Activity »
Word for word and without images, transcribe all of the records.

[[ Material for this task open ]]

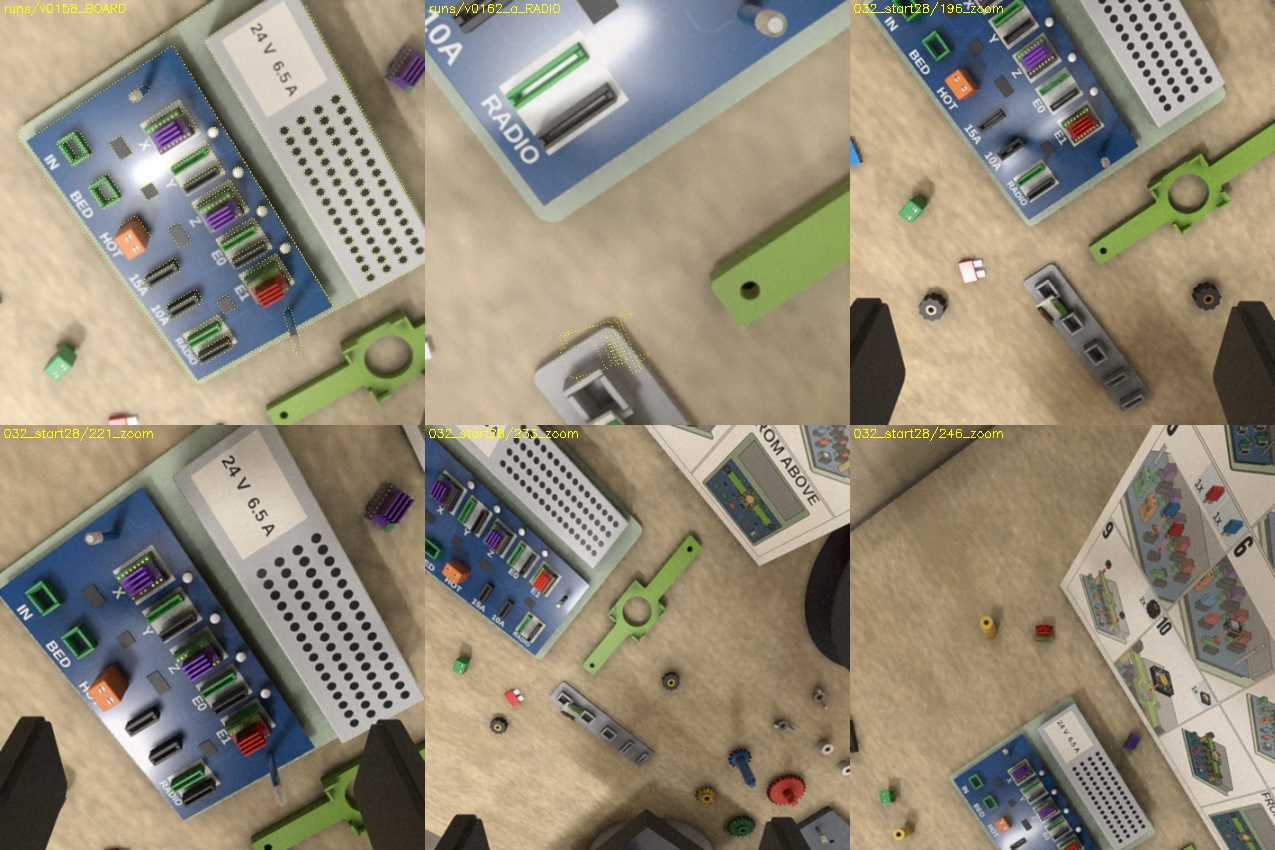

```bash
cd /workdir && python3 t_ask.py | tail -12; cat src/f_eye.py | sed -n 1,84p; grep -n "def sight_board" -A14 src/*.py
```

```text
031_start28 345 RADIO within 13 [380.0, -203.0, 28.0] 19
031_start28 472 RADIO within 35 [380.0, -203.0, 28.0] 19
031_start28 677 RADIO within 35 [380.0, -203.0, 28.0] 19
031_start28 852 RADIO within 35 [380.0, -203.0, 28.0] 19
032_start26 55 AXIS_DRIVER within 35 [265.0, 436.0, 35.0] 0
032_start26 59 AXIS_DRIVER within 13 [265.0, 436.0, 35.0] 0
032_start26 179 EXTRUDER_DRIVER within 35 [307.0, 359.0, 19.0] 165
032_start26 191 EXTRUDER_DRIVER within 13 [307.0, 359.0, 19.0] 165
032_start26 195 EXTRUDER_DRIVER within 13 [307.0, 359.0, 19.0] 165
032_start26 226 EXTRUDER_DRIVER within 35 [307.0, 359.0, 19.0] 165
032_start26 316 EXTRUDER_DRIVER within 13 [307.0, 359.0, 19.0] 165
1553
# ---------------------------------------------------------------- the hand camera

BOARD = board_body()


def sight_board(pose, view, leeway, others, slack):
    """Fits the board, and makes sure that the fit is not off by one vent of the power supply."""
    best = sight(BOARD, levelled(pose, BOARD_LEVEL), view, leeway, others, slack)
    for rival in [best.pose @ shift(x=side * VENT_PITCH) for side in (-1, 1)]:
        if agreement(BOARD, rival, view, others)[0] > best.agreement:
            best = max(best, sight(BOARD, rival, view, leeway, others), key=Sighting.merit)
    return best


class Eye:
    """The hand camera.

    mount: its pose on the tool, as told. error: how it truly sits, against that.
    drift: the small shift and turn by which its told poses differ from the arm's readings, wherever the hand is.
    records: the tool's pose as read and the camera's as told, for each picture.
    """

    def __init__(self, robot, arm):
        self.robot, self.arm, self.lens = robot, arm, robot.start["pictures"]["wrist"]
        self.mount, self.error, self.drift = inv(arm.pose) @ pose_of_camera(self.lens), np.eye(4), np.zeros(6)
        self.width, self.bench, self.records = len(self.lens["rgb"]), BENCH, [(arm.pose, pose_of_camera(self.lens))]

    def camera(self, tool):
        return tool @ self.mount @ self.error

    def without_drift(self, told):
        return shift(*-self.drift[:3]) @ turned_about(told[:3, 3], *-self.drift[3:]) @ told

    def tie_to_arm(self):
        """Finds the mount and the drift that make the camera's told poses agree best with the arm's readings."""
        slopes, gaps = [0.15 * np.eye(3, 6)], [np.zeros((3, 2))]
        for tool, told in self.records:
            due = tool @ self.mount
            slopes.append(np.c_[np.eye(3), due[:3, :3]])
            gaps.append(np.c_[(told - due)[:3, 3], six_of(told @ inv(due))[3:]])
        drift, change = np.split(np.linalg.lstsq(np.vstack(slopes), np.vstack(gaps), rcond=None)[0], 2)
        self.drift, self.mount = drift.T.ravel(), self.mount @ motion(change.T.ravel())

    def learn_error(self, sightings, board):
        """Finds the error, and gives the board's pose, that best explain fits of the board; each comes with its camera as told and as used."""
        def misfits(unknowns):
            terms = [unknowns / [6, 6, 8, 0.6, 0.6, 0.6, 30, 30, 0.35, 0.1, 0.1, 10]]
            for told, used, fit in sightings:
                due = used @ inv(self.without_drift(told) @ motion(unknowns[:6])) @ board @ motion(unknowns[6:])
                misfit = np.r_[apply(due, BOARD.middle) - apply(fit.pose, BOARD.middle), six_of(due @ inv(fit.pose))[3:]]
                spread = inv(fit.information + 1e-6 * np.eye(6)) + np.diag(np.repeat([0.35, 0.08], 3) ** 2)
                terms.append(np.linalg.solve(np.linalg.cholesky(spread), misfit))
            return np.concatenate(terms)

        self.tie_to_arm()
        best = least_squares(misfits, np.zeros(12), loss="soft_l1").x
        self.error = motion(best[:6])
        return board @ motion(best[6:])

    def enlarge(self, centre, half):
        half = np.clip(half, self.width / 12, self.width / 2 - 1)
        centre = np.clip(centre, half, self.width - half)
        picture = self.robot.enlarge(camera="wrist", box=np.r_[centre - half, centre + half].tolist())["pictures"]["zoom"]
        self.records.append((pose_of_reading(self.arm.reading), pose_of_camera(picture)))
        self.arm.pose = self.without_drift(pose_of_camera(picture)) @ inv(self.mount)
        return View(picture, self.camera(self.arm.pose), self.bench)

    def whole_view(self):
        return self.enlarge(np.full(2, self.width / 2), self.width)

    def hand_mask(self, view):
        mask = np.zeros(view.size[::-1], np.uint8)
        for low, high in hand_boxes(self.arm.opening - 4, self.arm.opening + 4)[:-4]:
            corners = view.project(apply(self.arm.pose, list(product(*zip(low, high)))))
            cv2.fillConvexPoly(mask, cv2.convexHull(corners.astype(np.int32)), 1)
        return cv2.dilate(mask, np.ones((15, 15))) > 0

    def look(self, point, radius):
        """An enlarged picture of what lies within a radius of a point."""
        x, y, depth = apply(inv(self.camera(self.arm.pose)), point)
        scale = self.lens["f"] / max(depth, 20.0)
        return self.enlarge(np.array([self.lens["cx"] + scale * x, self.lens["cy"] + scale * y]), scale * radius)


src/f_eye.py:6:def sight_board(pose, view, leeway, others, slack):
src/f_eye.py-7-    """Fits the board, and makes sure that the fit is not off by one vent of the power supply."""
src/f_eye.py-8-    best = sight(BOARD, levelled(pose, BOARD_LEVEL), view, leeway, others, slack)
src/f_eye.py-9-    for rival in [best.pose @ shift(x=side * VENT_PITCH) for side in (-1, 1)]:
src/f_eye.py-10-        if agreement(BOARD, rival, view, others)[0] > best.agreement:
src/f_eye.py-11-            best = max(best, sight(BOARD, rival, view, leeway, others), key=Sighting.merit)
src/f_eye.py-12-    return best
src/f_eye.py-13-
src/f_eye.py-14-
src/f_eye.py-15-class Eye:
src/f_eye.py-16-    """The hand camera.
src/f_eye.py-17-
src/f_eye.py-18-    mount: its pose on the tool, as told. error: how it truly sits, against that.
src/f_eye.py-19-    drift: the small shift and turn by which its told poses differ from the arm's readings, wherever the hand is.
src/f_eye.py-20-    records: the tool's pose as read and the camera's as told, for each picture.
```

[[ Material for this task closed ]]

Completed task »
```bash
cd /workdir && python3 t_ask.py | tail -12; cat src/f_eye.py | sed -n 1,84p; grep -n "def sight_board" -A14 src/*.py
```

```text
031_start28 345 RADIO within 13 [380.0, -203.0, 28.0] 19
031_start28 472 RADIO within 35 [380.0, -203.0, 28.0] 19
031_start28 677 RADIO within 35 [380.0, -203.0, 28.0] 19
031_start28 852 RADIO within 35 [380.0, -203.0, 28.0] 19
032_start26 55 AXIS_DRIVER within 35 [265.0, 436.0, 35.0] 0
032_start26 59 AXIS_DRIVER within 13 [265.0, 436.0, 35.0] 0
032_start26 179 EXTRUDER_DRIVER within 35 [307.0, 359.0, 19.0] 165
032_start26 191 EXTRUDER_DRIVER within 13 [307.0, 359.0, 19.0] 165
032_start26 195 EXTRUDER_DRIVER within 13 [307.0, 359.0, 19.0] 165
032_start26 226 EXTRUDER_DRIVER within 35 [307.0, 359.0, 19.0] 165
032_start26 316 EXTRUDER_DRIVER within 13 [307.0, 359.0, 19.0] 165
1553
# ---------------------------------------------------------------- the hand camera

BOARD = board_body()


def sight_board(pose, view, leeway, others, slack):
    """Fits the board, and makes sure that the fit is not off by one vent of the power supply."""
    best = sight(BOARD, levelled(pose, BOARD_LEVEL), view, leeway, others, slack)
    for rival in [best.pose @ shift(x=side * VENT_PITCH) for side in (-1, 1)]:
        if agreement(BOARD, rival, view, others)[0] > best.agreement:
            best = max(best, sight(BOARD, rival, view, leeway, others), key=Sighting.merit)
    return best


class Eye:
    """The hand camera.

    mount: its pose on the tool, as told. error: how it truly sits, against that.
    drift: the small shift and turn by which its told poses differ from the arm's readings, wherever the hand is.
    records: the tool's pose as read and the camera's as told, for each picture.
    """

    def __init__(self, robot, arm):
        self.robot, self.arm, self.lens = robot, arm, robot.start["pictures"]["wrist"]
        self.mount, self.error, self.drift = inv(arm.pose) @ pose_of_camera(self.lens), np.eye(4), np.zeros(6)
        self.width, self.bench, self.records = len(self.lens["rgb"]), BENCH, [(arm.pose, pose_of_camera(self.lens))]

    def camera(self, tool):
        return tool @ self.mount @ self.error

    def without_drift(self, told):
        return shift(*-self.drift[:3]) @ turned_about(told[:3, 3], *-self.drift[3:]) @ told

    def tie_to_arm(self):
        """Finds the mount and the drift that make the camera's told poses agree best with the arm's readings."""
        slopes, gaps = [0.15 * np.eye(3, 6)], [np.zeros((3, 2))]
        for tool, told in self.records:
            due = tool @ self.mount
            slopes.append(np.c_[np.eye(3), due[:3, :3]])
            gaps.append(np.c_[(told - due)[:3, 3], six_of(told @ inv(due))[3:]])
        drift, change = np.split(np.linalg.lstsq(np.vstack(slopes), np.vstack(gaps), rcond=None)[0], 2)
        self.drift, self.mount = drift.T.ravel(), self.mount @ motion(change.T.ravel())

    def learn_error(self, sightings, board):
        """Finds the error, and gives the board's pose, that best explain fits of the board; each comes with its camera as told and as used."""
        def misfits(unknowns):
            terms = [unknowns / [6, 6, 8, 0.6, 0.6, 0.6, 30, 30, 0.35, 0.1, 0.1, 10]]
            for told, used, fit in sightings:
                due = used @ inv(self.without_drift(told) @ motion(unknowns[:6])) @ board @ motion(unknowns[6:])
                misfit = np.r_[apply(due, BOARD.middle) - apply(fit.pose, BOARD.middle), six_of(due @ inv(fit.pose))[3:]]
                spread = inv(fit.information + 1e-6 * np.eye(6)) + np.diag(np.repeat([0.35, 0.08], 3) ** 2)
                terms.append(np.linalg.solve(np.linalg.cholesky(spread), misfit))
            return np.concatenate(terms)

        self.tie_to_arm()
        best = least_squares(misfits, np.zeros(12), loss="soft_l1").x
        self.error = motion(best[:6])
        return board @ motion(best[6:])

    def enlarge(self, centre, half):
        half = np.clip(half, self.width / 12, self.width / 2 - 1)
        centre = np.clip(centre, half, self.width - half)
        picture = self.robot.enlarge(camera="wrist", box=np.r_[centre - half, centre + half].tolist())["pictures"]["zoom"]
        self.records.append((pose_of_reading(self.arm.reading), pose_of_camera(picture)))
        self.arm.pose = self.without_drift(pose_of_camera(picture)) @ inv(self.mount)
        return View(picture, self.camera(self.arm.pose), self.bench)

    def whole_view(self):
        return self.enlarge(np.full(2, self.width / 2), self.width)

    def hand_mask(self, view):
        mask = np.zeros(view.size[::-1], np.uint8)
        for low, high in hand_boxes(self.arm.opening - 4, self.arm.opening + 4)[:-4]:
            corners = view.project(apply(self.arm.pose, list(product(*zip(low, high)))))
            cv2.fillConvexPoly(mask, cv2.convexHull(corners.astype(np.int32)), 1)
        return cv2.dilate(mask, np.ones((15, 15))) > 0

    def look(self, point, radius):
        """An enlarged picture of what lies within a radius of a point."""
        x, y, depth = apply(inv(self.camera(self.arm.pose)), point)
        scale = self.lens["f"] / max(depth, 20.0)
        return self.enlarge(np.array([self.lens["cx"] + scale * x, self.lens["cy"] + scale * y]), scale * radius)


src/f_eye.py:6:def sight_board(pose, view, leeway, others, slack):
src/f_eye.py-7-    """Fits the board, and makes sure that the fit is not off by one vent of the power supply."""
src/f_eye.py-8-    best = sight(BOARD, levelled(pose, BOARD_LEVEL), view, leeway, others, slack)
src/f_eye.py-9-    for rival in [best.pose @ shift(x=side * VENT_PITCH) for side in (-1, 1)]:
src/f_eye.py-10-        if agreement(BOARD, rival, view, others)[0] > best.agreement:
src/f_eye.py-11-            best = max(best, sight(BOARD, rival, view, leeway, others), key=Sighting.merit)
src/f_eye.py-12-    return best
src/f_eye.py-13-
src/f_eye.py-14-
src/f_eye.py-15-class Eye:
src/f_eye.py-16-    """The hand camera.
src/f_eye.py-17-
src/f_eye.py-18-    mount: its pose on the tool, as told. error: how it truly sits, against that.
src/f_eye.py-19-    drift: the small shift and turn by which its told poses differ from the arm's readings, wherever the hand is.
src/f_eye.py-20-    records: the tool's pose as read and the camera's as told, for each picture.
```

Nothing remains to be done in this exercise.